Bruce Moen
|
Boris,
Linn's post about her daughter's visit with the blue-eye blonde reminded me of my younger, single days. Met a woman I was interested in getting to know and decided to visit her one night. I don't do classic out of body, so I just imagined going to her home in the middle of the night and striking up a conversation.
When we met two days later in the physical world for lunch she gave me a very stern look and said, say about your visit two nights ago, you don't need to be so rude next time! Lucky for me the next thing she did was burst out laughing!
I have a friend in Indiana who occassionally sees me there, she says I look solid to her. I have no memory of these visits.
Judy use to travel as a salesman, driving her car to across several states to visit customers. She said I suddenly appeared in the front passenger seat as she was on a long drive to a customer. She couldn't hear me, but could clearly see me. I was pointing out the window at one of those freeway exit signs, and indicating that she take should that exit. She saw no reason to exit the freeway, still 90 miles from her destination, and asked me, why?

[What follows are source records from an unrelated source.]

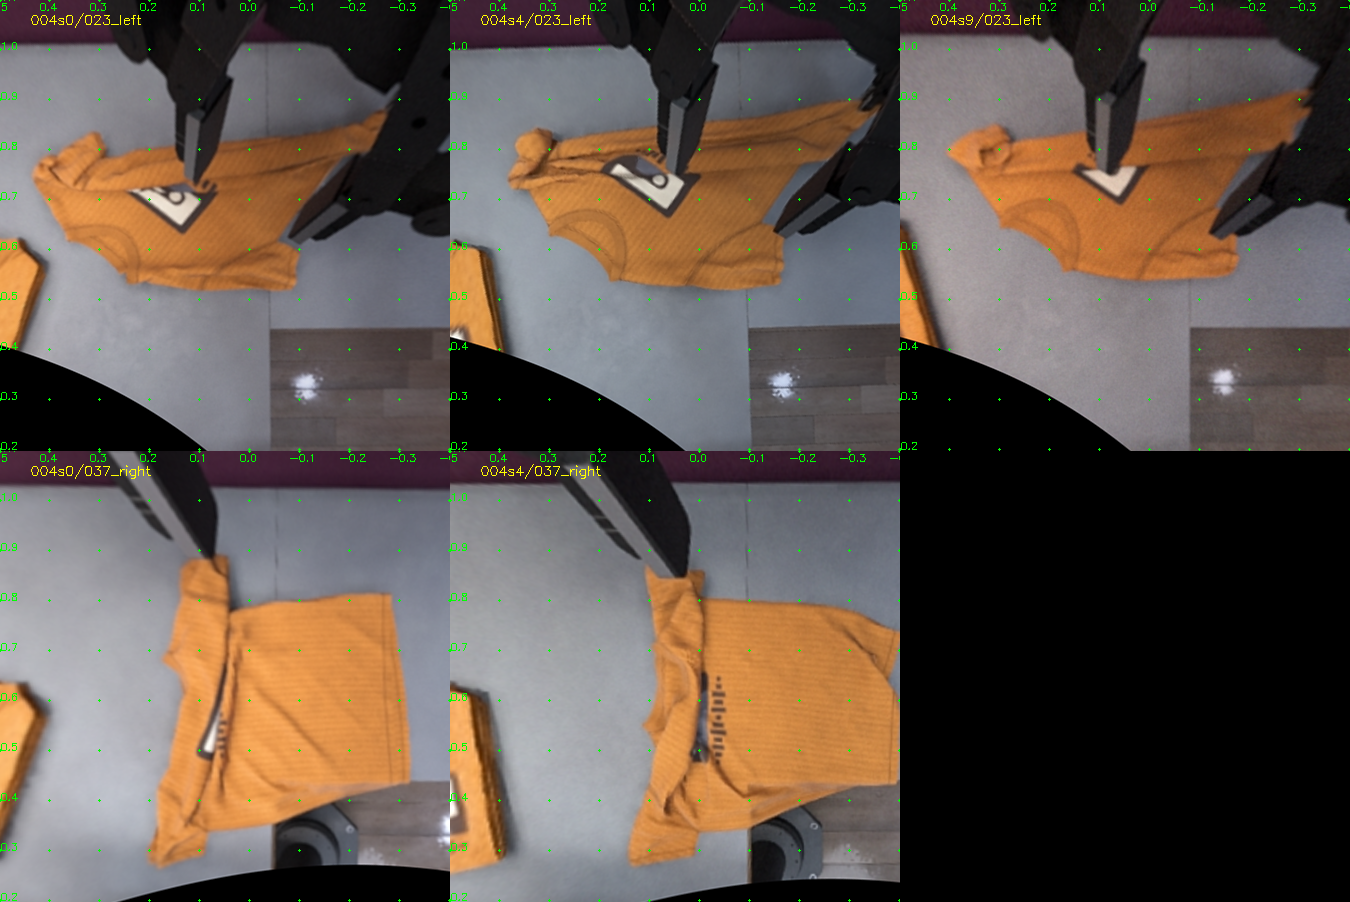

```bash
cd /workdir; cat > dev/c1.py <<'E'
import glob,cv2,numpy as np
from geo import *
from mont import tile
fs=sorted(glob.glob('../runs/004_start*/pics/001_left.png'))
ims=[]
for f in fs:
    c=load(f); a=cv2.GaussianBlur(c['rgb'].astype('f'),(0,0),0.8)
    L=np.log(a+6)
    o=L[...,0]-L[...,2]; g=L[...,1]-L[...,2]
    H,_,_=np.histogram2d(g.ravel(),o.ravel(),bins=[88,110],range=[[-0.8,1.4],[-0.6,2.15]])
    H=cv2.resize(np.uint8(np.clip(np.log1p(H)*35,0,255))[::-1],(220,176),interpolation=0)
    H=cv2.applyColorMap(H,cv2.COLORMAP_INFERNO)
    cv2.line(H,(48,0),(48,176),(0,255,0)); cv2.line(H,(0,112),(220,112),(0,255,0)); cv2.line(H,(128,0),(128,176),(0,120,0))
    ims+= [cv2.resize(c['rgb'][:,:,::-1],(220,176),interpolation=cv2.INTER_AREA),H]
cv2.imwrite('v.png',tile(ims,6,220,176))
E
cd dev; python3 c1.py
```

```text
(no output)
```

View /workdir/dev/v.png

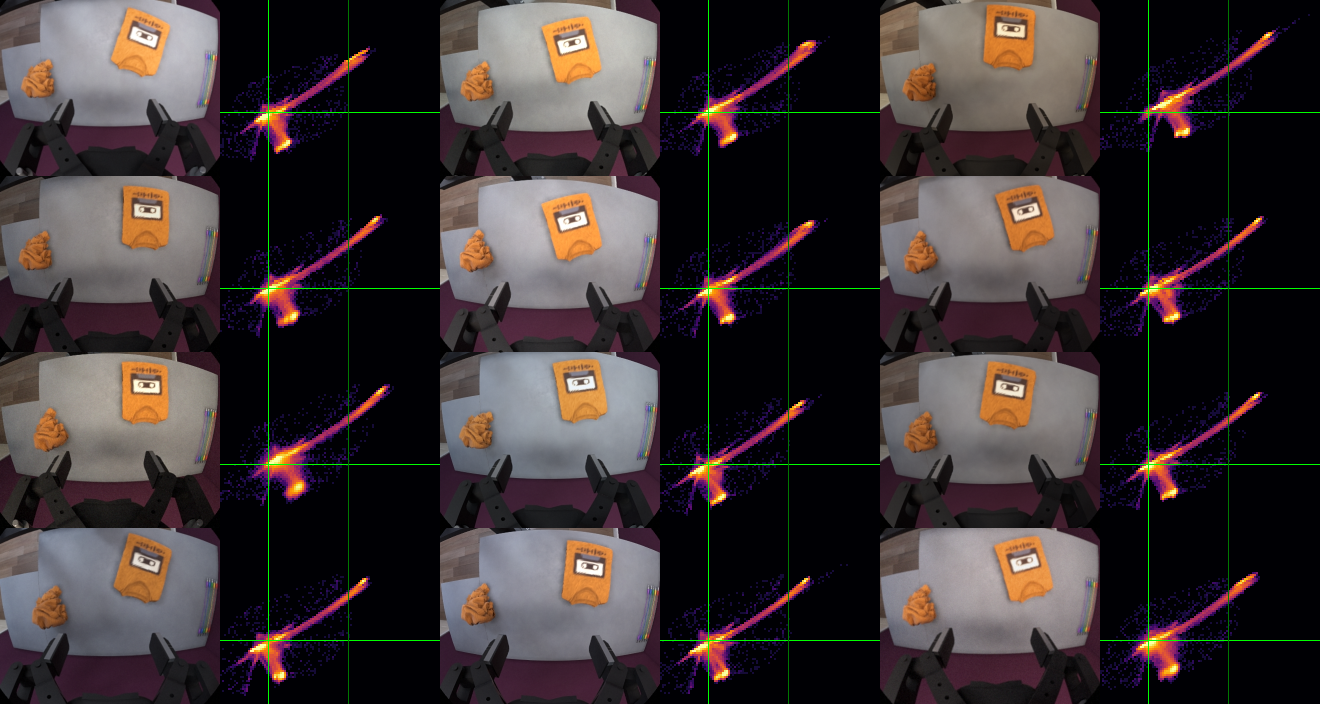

She described that I pointed at her odometer, laughed like a fiend, and indicated that she should take the next freeway exit. She had the feeling I was telling her she needed to buy gasoline, but started arguing with me, saying she had plenty of gas, she was running late and couldn't afford to take the time to play games with me. She said at that point I was laughing like crazy, pointing at her odometer, and pointing at the approaching freeway exit.
Judy's car has one of those gizmos that tells you how many miles you have left based on the amount of gas in the tank and the car's average mileage. But, as she pointed out, all good salesmen have papers laying everywhere in their car, including covering the speedometer, and in her case, covering the gizmo.
She said I became really insistant that she exit the freeway, but she was so certain she had plenty of gas for the rest of her trip that she moved those papers to prove it to me. It was then that she saw the gizmo said she had 40 miles of gas left, and just in the nick of time she swerved across two lanes of freeway to take the exit.
At that point I, according to Judy, was laughing so hard I was doubled over holding me belly. As she pulled up to the gas station I smiled at her and disappeared.
Later, when she called to tell me about all this she said she was glad it happened. Evidently she was driving through a stretch of pretty desolate country and the exit she took was the last one for 60 miles. My visit saved her from being really late, out of gas and miles from the nearest gas station.